I believe your account of their situation. I have seen that also in Asia. They sneak across borders. Some have papers and passports. Yes, they laugh a lot regardless. I have seen them at friends' homes serving me food and drinks on bended knee. The women leave their small children behind in their villages to work abroad. They return once a year bringing back money and presents. Their situation upset me; and yet, their lot is much better than the illegals holding up your city.
Bumbles · 51-55, M
@sree251 I wouldn’t be comfortable with any bended knee. It’s more transactional than a servant situation. I value what they provide which is why I’m a moderate when it comes to immigration. There is a need for labor, and available workers. The border shouldn’t make that impossible.

By one estimate 25 billion dollars is sent back home per year. That is a much more efficient method of foreign aid than it going to taxes, paid out, the skimmed off the top.
sree251 · 41-45, M
@Bumbles [quote] I wouldn’t be comfortable with any bended knee. It’s more transactional than a servant situation. [/quote]

It could be transactional if the bended knee was that of a Flipina at the coffee lounge of the Four Seasons in Hong Kong but I was in Kuala Lumpur; and one time, one of them maids, a Cambodian, prostrated herself before me, Thai style, as though I was that King in Bangkok. I liked that. The white man still has a powerful aura in Asia.

[quote] I value what they provide which is why I’m a moderate when it comes to immigration. There is a need for labor, and available workers. The border shouldn’t make that impossible. [/quote]

The Chinese also provide labor and I am stunned by the cheap prices of stuff at the Big Box stores and what I could order on Amazon, all made in China. They must be breaking their backs for us at 15 cents an hour.

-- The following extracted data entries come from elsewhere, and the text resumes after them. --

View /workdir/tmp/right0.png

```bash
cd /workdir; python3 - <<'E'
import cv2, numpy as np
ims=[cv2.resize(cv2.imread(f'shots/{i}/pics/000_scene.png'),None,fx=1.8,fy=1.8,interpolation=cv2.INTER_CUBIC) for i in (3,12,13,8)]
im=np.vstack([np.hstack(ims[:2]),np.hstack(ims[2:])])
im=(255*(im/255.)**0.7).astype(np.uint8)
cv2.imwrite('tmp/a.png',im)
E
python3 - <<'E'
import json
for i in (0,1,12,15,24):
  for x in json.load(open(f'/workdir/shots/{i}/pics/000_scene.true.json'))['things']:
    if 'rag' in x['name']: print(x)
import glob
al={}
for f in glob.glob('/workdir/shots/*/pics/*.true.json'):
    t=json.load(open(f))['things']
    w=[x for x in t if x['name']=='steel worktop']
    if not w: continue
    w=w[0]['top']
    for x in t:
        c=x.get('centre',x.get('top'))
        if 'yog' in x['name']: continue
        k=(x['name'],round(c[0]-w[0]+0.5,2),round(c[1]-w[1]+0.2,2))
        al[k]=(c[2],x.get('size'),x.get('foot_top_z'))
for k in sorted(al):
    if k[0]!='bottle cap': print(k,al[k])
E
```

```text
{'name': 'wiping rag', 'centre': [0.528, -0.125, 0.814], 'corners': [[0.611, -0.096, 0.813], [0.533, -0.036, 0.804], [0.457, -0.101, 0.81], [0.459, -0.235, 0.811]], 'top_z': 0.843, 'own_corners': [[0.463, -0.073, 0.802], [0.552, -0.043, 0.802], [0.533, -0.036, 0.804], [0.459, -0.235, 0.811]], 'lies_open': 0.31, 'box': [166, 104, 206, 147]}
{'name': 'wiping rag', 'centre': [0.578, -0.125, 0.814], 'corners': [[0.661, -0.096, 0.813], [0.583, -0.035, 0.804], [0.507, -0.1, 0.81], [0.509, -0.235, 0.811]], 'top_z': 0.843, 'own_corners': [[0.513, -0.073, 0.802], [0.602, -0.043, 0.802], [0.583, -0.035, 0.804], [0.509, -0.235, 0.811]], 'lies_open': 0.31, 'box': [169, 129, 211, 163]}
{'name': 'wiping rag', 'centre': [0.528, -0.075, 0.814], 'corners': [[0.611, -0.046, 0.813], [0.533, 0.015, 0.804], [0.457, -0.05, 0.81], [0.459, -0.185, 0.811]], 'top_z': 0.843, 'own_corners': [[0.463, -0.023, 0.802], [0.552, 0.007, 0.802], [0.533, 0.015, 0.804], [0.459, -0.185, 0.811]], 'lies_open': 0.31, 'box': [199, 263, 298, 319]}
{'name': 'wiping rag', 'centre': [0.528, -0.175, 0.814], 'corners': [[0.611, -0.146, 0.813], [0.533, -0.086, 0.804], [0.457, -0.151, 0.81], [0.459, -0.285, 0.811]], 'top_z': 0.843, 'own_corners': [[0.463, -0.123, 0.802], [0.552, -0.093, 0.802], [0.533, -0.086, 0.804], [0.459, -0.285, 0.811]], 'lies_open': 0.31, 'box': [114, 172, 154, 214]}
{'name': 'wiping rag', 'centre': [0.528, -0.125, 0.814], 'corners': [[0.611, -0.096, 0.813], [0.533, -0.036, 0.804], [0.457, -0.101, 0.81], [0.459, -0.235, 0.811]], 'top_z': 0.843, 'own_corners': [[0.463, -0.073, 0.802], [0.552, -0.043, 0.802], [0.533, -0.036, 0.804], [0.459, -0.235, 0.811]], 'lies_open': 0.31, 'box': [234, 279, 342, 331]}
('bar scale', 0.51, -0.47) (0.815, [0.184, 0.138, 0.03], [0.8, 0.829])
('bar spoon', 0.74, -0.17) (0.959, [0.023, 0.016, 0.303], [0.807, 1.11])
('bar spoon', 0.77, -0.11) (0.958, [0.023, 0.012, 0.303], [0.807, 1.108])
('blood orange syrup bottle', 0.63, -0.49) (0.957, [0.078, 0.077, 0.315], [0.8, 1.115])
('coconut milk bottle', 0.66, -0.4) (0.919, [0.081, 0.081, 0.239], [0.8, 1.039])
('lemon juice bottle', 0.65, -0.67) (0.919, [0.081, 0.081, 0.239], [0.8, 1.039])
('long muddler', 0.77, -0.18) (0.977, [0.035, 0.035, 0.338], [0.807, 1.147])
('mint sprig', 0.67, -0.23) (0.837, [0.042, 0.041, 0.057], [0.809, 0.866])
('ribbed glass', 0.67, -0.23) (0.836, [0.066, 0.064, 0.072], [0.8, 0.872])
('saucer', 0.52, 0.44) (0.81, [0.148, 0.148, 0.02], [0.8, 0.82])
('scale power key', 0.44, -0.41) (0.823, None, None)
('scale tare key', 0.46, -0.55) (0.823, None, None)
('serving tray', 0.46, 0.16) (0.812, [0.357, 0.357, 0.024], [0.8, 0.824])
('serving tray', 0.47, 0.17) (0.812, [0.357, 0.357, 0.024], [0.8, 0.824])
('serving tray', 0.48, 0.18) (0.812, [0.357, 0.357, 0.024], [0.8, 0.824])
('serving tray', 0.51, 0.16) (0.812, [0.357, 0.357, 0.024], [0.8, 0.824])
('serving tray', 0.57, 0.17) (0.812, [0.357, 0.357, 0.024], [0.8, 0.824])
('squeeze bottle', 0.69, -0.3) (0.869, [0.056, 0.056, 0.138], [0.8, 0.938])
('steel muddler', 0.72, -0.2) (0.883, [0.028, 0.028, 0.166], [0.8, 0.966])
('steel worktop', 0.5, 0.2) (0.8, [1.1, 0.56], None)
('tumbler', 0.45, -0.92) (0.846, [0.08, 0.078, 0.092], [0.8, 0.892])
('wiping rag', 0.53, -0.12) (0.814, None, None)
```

And yet, we would encircle them with our military bases in South Korea, Japan, and the Philippines over their province of Taiwan.

The illegals in the US are something else. If we let them in, we must ensure that they are all given the basic rights to live here like us without hiding from the law.

[quote] By one estimate 25 billion dollars is sent back home per year. That is a much more efficient method of foreign aid than it going to taxes, paid out, the skimmed off the top. [/quote]

There is no reason why we can't have that without making them suffer. We could easily legislate that by given them exemption from taxes.